Hopes were raised at the time of the palace revolution within the Government party. In fairness I thought there were grounds for some hope that the present leader would take a grip of the economy. Ten or 15 years ago in certain Ministries in which he was involved he showed a certain amount of initiative and imagination. From that point of view I watched him gathering the economic powers of the State under his control, directly or indirectly, and, like many other people, hoped that he would make good use of those powers. He gathered them in more than any other Taoiseach since the foundation of the State. He did this in a number of ways, de jure and de facto. De jure he abolished the Department of Economic Planning and Development and assumed entire and direct control over that area himself. He considerably expanded his own Department and, directly, and without any apology to anybody — least of all the last occupant of the Ministry — took direct control. In a more indirect way he also took control of other aspects of the economy and undoubtedly has exercised an influence over the Ministry of Finance greater than that exercised by any previous Taoiseach.

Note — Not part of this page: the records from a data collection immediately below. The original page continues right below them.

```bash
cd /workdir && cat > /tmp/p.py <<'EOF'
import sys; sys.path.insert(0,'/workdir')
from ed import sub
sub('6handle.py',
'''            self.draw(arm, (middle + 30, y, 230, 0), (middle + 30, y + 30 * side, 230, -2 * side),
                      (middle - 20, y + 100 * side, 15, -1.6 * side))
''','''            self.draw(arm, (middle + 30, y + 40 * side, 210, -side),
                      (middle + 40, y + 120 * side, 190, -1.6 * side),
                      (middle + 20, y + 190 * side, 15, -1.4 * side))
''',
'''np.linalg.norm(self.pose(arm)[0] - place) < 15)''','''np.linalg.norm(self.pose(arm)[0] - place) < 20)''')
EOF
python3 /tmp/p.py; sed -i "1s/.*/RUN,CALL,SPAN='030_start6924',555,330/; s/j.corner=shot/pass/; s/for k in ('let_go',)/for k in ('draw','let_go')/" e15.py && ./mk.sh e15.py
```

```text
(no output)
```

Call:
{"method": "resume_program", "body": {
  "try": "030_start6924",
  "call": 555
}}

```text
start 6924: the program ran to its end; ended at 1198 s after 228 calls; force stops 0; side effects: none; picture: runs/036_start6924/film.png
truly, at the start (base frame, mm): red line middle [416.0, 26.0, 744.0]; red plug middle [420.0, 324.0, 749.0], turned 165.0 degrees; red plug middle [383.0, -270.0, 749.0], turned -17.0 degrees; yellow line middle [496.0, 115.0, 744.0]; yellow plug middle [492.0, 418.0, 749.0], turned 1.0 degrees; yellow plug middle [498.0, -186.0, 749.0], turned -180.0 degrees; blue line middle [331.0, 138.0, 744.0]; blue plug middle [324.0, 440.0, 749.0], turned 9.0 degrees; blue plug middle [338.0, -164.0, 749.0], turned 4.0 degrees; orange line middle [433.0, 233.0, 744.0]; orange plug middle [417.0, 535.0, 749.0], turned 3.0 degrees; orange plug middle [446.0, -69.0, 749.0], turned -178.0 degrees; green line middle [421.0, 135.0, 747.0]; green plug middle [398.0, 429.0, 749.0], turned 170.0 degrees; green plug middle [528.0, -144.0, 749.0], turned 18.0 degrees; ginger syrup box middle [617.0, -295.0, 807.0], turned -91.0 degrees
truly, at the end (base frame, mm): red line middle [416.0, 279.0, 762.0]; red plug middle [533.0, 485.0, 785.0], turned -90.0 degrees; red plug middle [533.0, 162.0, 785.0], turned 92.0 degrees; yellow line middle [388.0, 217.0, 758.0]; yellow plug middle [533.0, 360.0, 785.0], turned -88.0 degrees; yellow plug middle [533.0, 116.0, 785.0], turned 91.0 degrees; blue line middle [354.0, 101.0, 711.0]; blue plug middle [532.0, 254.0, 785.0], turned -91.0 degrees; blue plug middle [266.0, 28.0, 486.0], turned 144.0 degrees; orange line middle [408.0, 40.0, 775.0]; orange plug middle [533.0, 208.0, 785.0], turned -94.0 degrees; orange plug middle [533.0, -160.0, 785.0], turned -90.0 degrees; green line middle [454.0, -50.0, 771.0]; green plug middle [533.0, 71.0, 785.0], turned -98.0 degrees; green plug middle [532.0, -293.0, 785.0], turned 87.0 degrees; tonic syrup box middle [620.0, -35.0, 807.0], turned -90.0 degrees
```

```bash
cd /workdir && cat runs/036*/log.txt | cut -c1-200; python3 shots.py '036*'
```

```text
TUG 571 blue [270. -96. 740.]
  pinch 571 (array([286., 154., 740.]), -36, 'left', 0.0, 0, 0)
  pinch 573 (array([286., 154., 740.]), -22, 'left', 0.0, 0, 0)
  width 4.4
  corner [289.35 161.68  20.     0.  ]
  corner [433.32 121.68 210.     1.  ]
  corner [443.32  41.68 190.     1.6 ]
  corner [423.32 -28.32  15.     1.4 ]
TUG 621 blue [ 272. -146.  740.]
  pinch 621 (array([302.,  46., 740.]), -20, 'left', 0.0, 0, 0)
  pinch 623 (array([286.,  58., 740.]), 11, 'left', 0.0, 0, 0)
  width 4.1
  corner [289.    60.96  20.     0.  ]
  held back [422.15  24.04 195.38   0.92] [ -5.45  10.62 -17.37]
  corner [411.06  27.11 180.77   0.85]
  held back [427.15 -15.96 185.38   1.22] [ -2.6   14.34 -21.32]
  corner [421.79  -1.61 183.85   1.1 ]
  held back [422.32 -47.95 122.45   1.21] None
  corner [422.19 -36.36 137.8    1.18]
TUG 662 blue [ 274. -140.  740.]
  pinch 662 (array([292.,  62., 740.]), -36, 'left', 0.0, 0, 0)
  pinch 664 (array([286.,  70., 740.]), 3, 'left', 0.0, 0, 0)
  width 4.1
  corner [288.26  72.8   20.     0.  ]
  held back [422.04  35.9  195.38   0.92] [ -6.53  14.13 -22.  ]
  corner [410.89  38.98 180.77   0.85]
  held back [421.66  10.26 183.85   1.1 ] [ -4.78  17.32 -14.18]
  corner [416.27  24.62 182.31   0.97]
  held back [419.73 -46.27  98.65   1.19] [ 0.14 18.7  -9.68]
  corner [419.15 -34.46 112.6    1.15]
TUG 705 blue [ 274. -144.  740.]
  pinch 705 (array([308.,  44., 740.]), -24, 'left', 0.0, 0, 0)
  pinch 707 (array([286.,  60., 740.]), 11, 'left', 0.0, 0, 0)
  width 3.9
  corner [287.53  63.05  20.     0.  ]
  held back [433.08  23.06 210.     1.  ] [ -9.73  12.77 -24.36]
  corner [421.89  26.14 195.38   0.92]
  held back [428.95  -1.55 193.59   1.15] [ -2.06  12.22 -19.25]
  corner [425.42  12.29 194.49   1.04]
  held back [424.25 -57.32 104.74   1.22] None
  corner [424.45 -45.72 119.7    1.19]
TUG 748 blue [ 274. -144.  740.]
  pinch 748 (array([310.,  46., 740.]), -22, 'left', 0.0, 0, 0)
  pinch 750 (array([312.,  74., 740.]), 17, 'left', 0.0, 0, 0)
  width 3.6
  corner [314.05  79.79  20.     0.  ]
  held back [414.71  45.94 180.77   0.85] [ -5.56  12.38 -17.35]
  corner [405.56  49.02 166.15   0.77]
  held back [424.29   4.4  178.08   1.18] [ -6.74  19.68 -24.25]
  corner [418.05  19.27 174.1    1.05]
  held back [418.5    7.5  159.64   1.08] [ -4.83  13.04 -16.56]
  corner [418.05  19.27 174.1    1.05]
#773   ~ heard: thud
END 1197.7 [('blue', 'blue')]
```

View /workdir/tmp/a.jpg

I do not propose to comment on the position of my fellow Corkman in that office except to say that since the present Taoiseach took over he has appointed two Ministers for Finance who, to say the least, had shown little interest in or knowledge of economic affairs. It would be fair to say that they were people who would have a degree of political subservience to the Taoiseach. I do not believe one should talk about personalities when in politics, but this has been the comment of many commentators.

I will look at the more tangible things, such as the Taoiseach's control over the finances of the State. There is a direct example in the supposed £100 million planned to solve our crime problems. In the Irish Independent of Friday, 5 September 1980 there was a full page spread “War on crime; £100 million to beat the bandits”. The other national papers carried similar headlines, not spread to the same degree on their front pages, but the background to that £100 million is what is important in proving my point. I will speak later about spending it because it has not yet been provided, and that is another day's work.

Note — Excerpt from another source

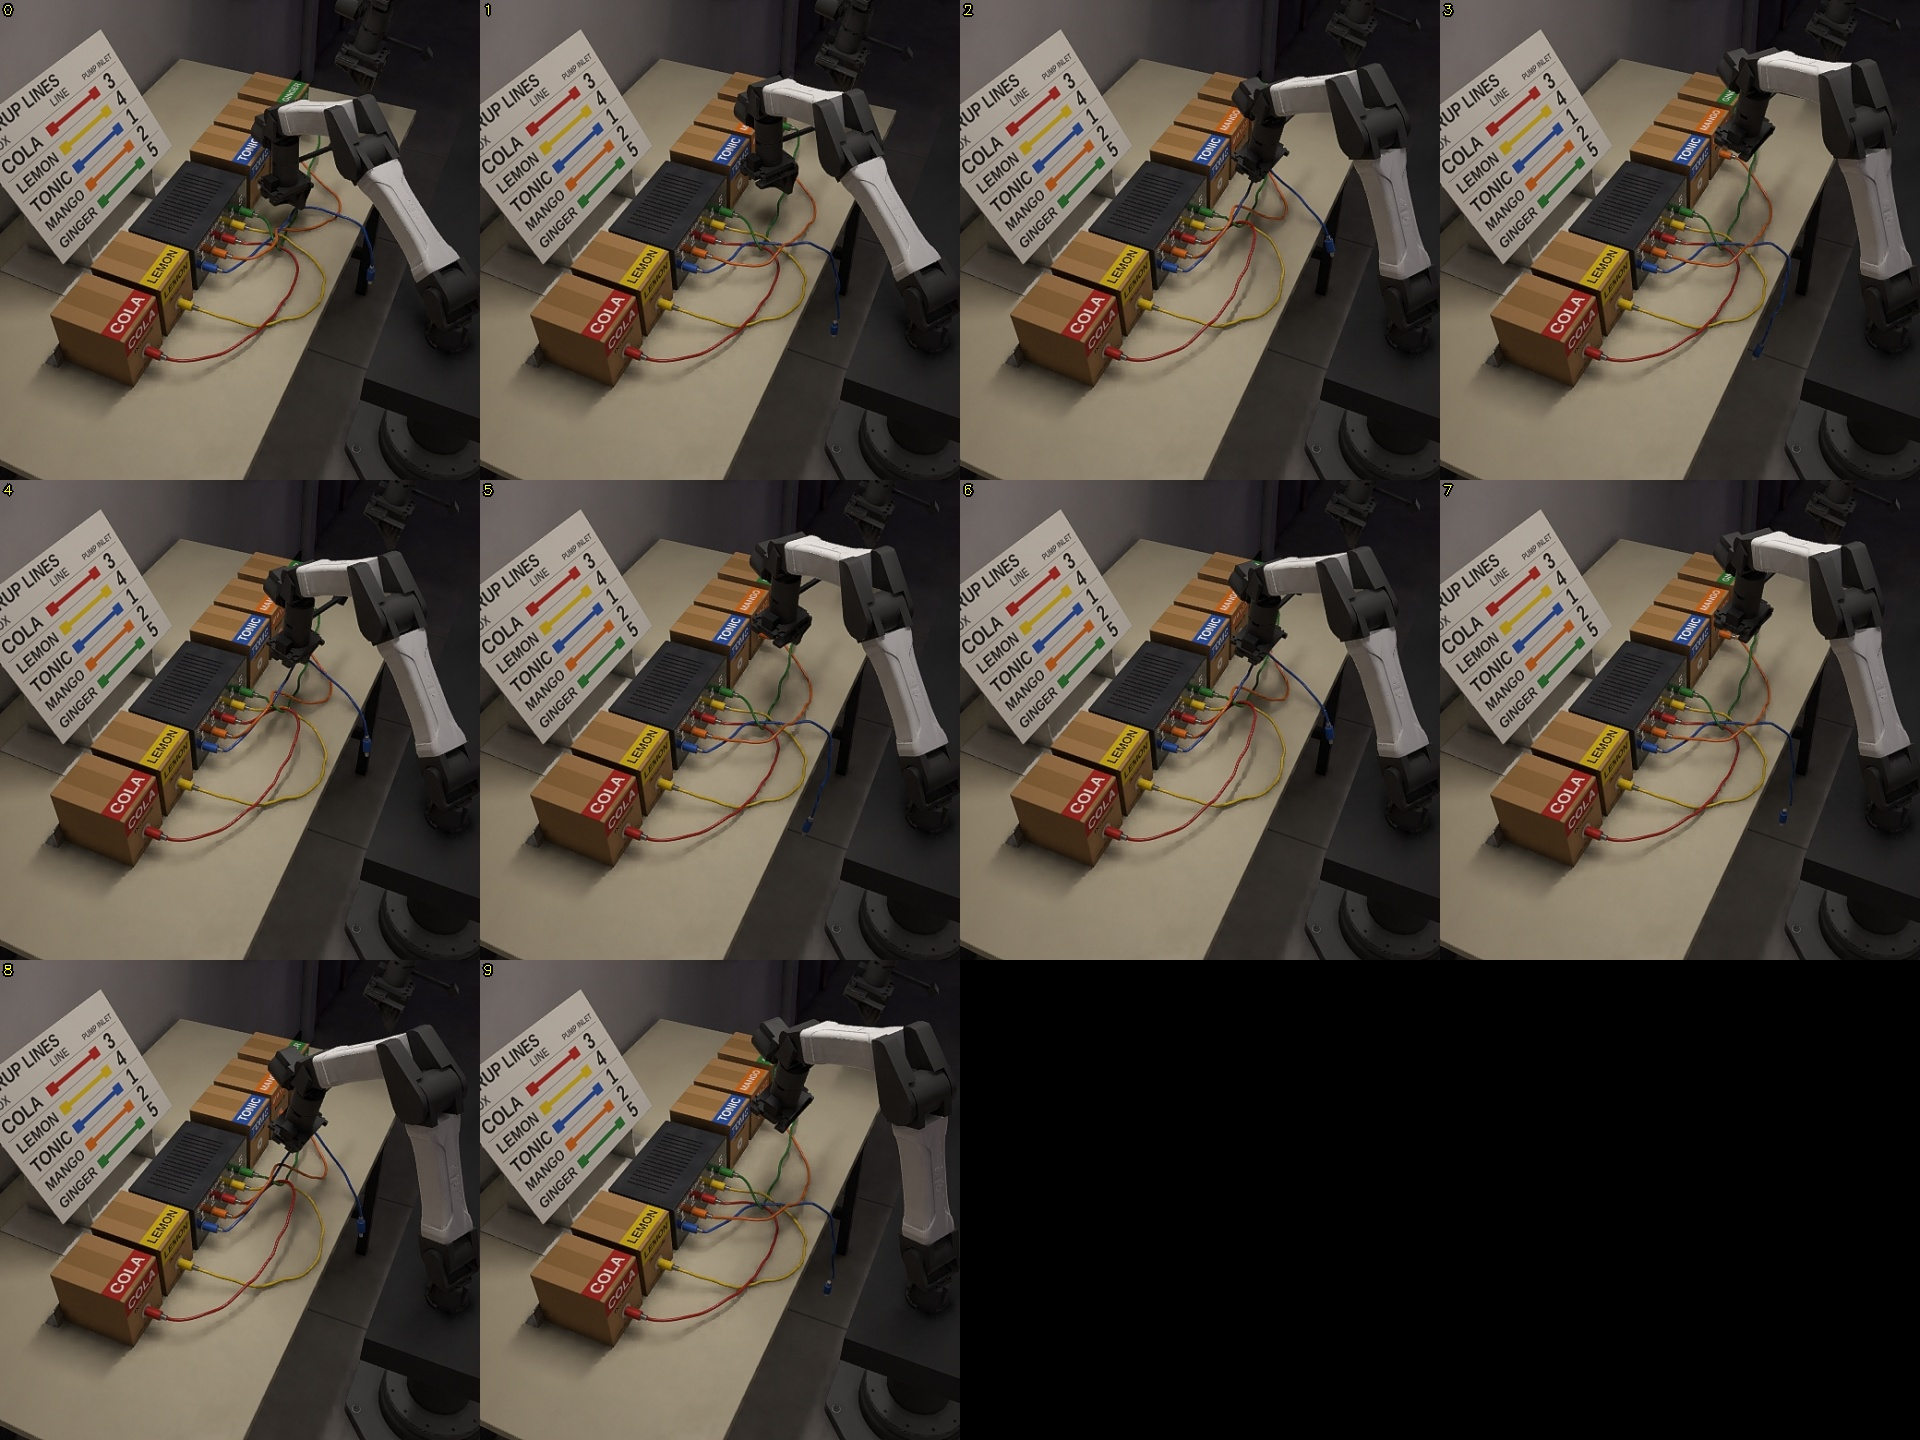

This arose out of a meeting between the Garda Commissioner and the Taoiseach following a tragedy in which a number of our Garda force were killed. The Garda Commissioner was instructed to draw up a plan. Last July the Taoiseach directly advised that whatever resources of the State were needed to implement that plan would be made available. There was no reference to economic problems or to the Minister for Finance. The Taoiseach confirmed that it would be done. When the commissioner carried out his instructions and drew up his plan there was a further meeting. That plan was approved by the Taoiseach. The fact that it was going to cost £100 million did not worry him; he gave the go-ahead. Was that not the action of someone who was taking over direct control of the finances of the State without any reference to the Minister for Finance?

That point is given further proof when one considers that with all the talk, the interviews on television, with everybody breathlessly hanging on to every word dripping from the Minister's lips, all the party political broadcasts and all contributions on this resolution, the entire budget only involved a net increase in revenue of £160 million and a net increase in expenditure of £150 million. That is what was done in the budget when one boils down the changes that took place, and yet at one meeting the Taoiseach was able to guarantee £100 million to implement a war against crime. That shows the extent of his control.

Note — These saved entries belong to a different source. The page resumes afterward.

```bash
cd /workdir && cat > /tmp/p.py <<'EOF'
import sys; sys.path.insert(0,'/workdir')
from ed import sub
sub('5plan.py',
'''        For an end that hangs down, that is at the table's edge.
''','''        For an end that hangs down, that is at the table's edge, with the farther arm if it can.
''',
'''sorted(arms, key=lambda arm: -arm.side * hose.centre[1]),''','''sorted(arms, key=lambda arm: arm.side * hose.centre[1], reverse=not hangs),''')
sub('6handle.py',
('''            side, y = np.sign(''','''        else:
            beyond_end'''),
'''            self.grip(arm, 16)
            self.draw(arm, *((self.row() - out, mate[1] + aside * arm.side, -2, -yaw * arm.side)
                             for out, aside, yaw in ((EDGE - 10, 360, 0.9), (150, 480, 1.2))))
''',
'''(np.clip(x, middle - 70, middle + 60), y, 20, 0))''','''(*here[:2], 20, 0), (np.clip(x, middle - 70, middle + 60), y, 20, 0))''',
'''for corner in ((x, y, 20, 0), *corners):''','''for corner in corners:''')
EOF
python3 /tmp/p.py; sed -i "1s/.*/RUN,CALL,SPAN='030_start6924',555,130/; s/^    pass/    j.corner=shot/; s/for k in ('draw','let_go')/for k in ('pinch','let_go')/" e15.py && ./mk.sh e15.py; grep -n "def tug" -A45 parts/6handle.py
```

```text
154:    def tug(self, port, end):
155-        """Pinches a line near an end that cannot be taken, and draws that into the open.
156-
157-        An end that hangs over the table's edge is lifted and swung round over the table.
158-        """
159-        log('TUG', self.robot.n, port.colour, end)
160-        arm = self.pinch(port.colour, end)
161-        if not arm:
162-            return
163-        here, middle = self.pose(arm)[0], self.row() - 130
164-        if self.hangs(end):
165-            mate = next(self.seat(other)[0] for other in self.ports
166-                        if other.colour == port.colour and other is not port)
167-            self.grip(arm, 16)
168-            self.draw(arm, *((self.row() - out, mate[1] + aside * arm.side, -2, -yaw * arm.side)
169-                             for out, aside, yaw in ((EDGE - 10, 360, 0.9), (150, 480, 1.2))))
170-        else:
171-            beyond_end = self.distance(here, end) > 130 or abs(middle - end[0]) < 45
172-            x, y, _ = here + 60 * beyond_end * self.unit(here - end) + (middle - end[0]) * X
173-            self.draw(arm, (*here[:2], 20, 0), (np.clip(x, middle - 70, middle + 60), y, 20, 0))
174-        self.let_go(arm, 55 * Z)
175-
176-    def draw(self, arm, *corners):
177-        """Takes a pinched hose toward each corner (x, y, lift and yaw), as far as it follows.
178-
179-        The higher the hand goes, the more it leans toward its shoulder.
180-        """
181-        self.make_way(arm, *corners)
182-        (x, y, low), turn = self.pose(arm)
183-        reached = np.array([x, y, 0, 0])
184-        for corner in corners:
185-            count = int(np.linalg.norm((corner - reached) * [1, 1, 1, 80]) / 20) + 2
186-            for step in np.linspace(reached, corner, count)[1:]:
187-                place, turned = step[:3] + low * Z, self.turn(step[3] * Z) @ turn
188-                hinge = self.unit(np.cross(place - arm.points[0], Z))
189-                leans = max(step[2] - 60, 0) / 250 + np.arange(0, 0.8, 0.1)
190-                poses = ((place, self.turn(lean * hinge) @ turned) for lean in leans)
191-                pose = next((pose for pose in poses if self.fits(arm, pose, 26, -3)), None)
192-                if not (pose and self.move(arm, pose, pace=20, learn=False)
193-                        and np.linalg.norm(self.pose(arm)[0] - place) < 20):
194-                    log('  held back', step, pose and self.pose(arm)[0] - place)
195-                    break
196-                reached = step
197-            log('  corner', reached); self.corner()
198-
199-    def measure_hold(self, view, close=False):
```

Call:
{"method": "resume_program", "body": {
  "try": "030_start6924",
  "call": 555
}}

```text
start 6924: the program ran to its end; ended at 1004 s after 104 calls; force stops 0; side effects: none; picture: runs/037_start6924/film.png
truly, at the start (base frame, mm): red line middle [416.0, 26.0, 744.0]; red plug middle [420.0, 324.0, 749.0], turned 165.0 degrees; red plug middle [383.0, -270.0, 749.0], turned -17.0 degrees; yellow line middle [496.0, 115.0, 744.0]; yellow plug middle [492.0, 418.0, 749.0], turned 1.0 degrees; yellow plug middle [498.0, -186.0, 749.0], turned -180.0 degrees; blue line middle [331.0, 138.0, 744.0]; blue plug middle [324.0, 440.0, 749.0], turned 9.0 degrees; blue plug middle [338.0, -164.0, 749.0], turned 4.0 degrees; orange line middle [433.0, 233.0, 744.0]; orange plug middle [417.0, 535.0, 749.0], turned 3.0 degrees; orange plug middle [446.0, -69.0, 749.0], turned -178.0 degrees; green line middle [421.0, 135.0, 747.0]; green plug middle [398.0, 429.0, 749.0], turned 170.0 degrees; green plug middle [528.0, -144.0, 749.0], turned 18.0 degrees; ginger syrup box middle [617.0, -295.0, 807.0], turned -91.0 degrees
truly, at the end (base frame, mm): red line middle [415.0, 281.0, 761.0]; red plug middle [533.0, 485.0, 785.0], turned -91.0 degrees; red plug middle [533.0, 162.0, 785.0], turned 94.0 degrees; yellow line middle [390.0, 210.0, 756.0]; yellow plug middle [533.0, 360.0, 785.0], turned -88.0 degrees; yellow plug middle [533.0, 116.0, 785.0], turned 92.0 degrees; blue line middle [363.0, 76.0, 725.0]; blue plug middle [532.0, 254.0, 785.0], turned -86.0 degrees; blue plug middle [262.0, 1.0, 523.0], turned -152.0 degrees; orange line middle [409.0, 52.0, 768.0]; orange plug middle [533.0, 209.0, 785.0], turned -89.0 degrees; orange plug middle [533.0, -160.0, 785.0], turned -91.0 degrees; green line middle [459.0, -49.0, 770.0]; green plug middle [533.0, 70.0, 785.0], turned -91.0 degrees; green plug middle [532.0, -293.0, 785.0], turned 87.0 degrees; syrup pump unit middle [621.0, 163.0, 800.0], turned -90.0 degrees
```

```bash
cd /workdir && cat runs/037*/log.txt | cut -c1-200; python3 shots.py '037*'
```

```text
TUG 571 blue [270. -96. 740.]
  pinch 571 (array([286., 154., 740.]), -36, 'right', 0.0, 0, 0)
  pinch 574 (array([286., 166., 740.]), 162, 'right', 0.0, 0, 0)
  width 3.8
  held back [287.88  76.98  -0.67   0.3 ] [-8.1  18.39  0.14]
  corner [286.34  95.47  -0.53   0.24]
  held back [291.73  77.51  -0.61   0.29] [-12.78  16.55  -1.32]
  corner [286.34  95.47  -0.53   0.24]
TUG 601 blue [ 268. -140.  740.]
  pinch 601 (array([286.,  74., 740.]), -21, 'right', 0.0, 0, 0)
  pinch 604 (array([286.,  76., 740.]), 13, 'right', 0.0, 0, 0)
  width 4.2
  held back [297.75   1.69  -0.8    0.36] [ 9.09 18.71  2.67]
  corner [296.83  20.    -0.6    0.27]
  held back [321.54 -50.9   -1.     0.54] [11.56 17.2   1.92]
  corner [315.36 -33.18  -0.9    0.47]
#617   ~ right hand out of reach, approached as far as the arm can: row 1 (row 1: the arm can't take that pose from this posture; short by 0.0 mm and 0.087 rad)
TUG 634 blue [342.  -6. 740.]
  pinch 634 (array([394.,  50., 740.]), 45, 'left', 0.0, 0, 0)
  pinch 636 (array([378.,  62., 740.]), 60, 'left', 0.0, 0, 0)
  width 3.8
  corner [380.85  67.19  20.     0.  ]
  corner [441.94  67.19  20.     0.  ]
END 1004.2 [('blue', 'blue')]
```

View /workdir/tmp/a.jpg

The Taoiseach has gathered the power. There were expectations and hopes throughout the country that he might be able to show a degree of economic wizardry and start to solve our problems. I am afraid that the awful realisation has dawned. It is clear from what was expected of the wizard and what has been produced that the emperor does not have any clothes. It is clear that the hopes and expectations of our people in that area have been totally dashed. The vision, imagination and innovation expected in the economic area are all lacking. It is only now that the extent to which the Fianna Fáil Lynch-style Government mismanaged our economy is becoming fully apparent. However, it is clear that the inefficiency then shown appears like genius when compared to the Haughey experiment.

The economy has got worse since it was taken over by the Taoiseach. The strategy one would expect to effect an improvement is totally lacking. The total dedication one would expect in regard to the important areas such as unemployment, prices and balance of payments is not evident. An attempt has not been made to establish a strategy to deal with those problems on a solid long term basis. All the efforts of the leader of the Government appear to be directed towards one objective, that of being re-elected. I am not so innocent in politics as to suggest that any politician should forget he has to face the people if he is to be re-elected. That is part of the democratic system, but if somebody is elected to do a job the carrying out of that task must be his primary objective. While one must bear in mind the need to be re-elected and the need to work towards ensuring that, it is letting down the people who elected one if one's abilities are not primarily devoted to doing the job for which one was elected. It is clear that that is not so at present and has not been so for the past 12 months.

The whole strategy appears to concentrate on publicity and press relations, to avoid any positive action and, in the words of McLuhan — if I remember him correctly — we end up with the medium becoming the message. I can only classify that type of approach as government by mirrors. Everything is assessed in the context of the publicity it will gain, the public reaction to every move made and the effects on the polls from the popularity point of view. A great disservice is being done to the country with that as the primary and fundamental approach of the leader of the Government.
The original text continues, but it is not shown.